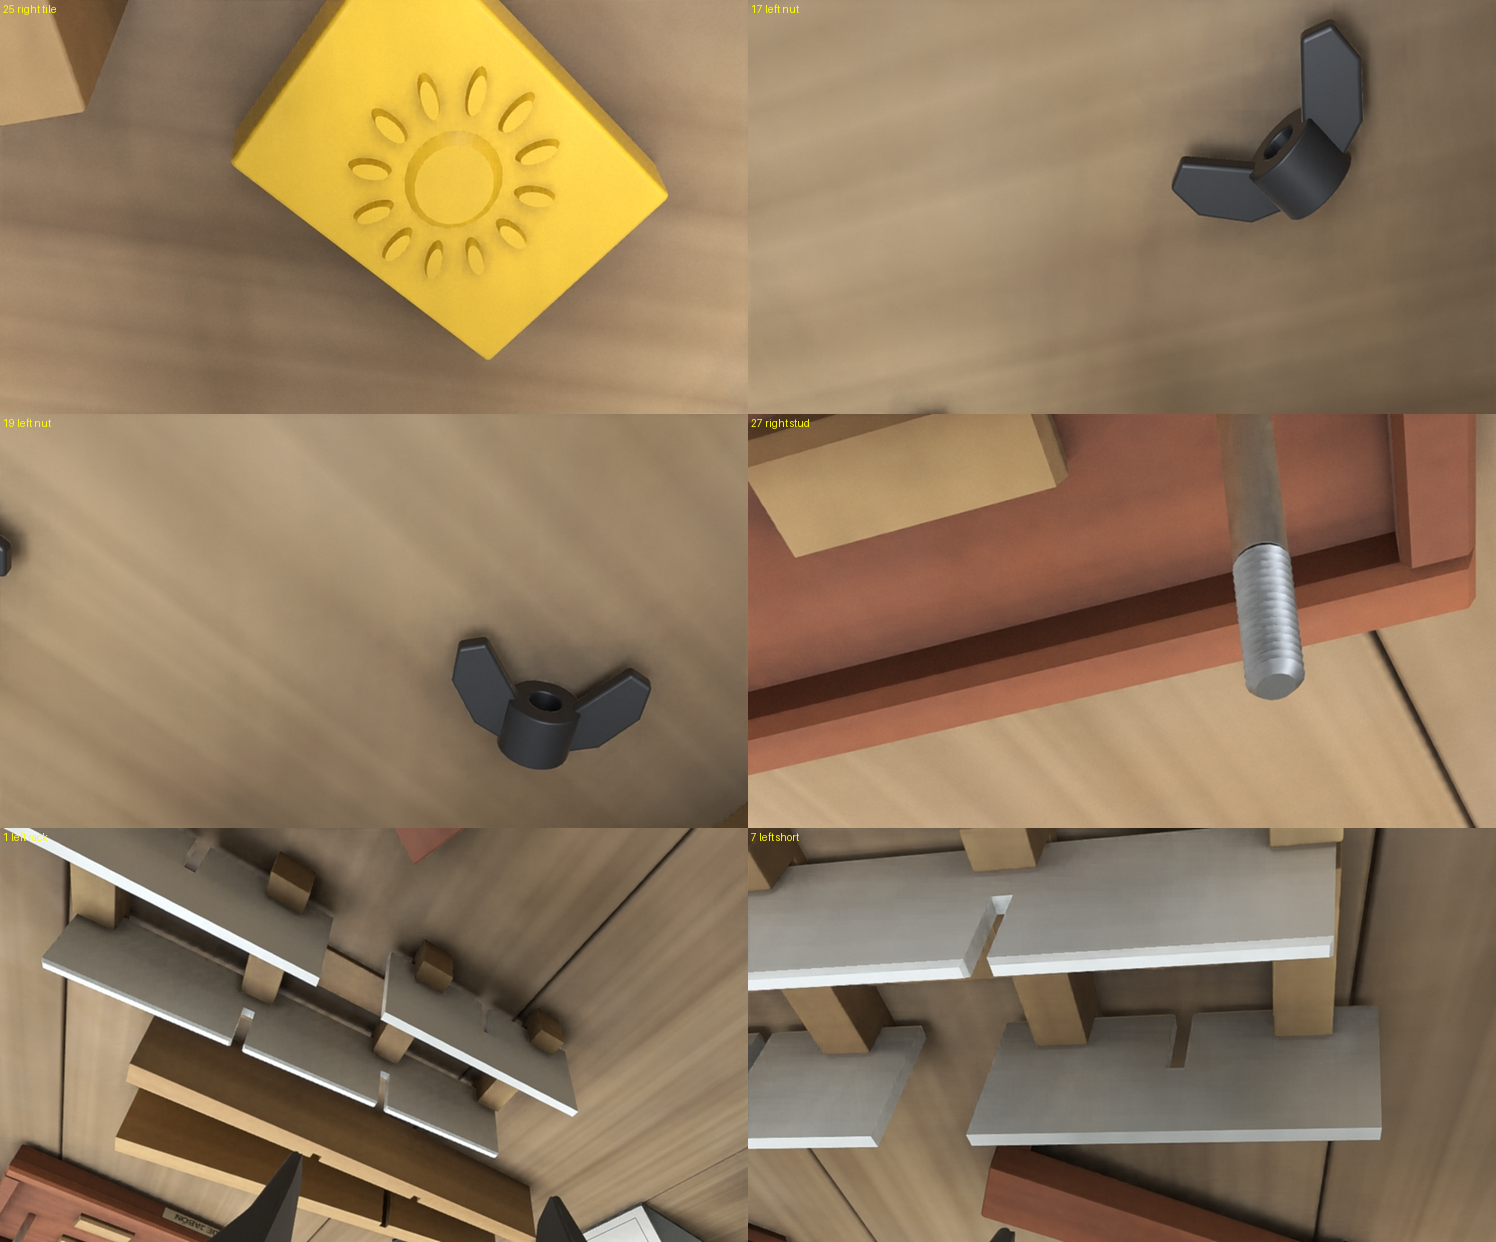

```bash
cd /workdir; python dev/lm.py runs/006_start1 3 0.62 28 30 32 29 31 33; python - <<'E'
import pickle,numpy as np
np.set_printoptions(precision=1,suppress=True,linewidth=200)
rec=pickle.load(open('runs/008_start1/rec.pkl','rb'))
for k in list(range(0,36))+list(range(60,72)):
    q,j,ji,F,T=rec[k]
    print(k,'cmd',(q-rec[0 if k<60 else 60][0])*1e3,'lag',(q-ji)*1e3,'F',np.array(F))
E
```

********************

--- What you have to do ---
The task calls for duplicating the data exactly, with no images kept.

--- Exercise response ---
```bash
cd /workdir; python dev/lm.py runs/006_start1 3 0.62 28 30 32 29 31 33; python - <<'E'
import pickle,numpy as np
np.set_printoptions(precision=1,suppress=True,linewidth=200)
rec=pickle.load(open('runs/008_start1/rec.pkl','rb'))
for k in list(range(0,36))+list(range(60,72)):
    q,j,ji,F,T=rec[k]
    print(k,'cmd',(q-rec[0 if k<60 else 60][0])*1e3,'lag',(q-ji)*1e3,'F',np.array(F))
E
```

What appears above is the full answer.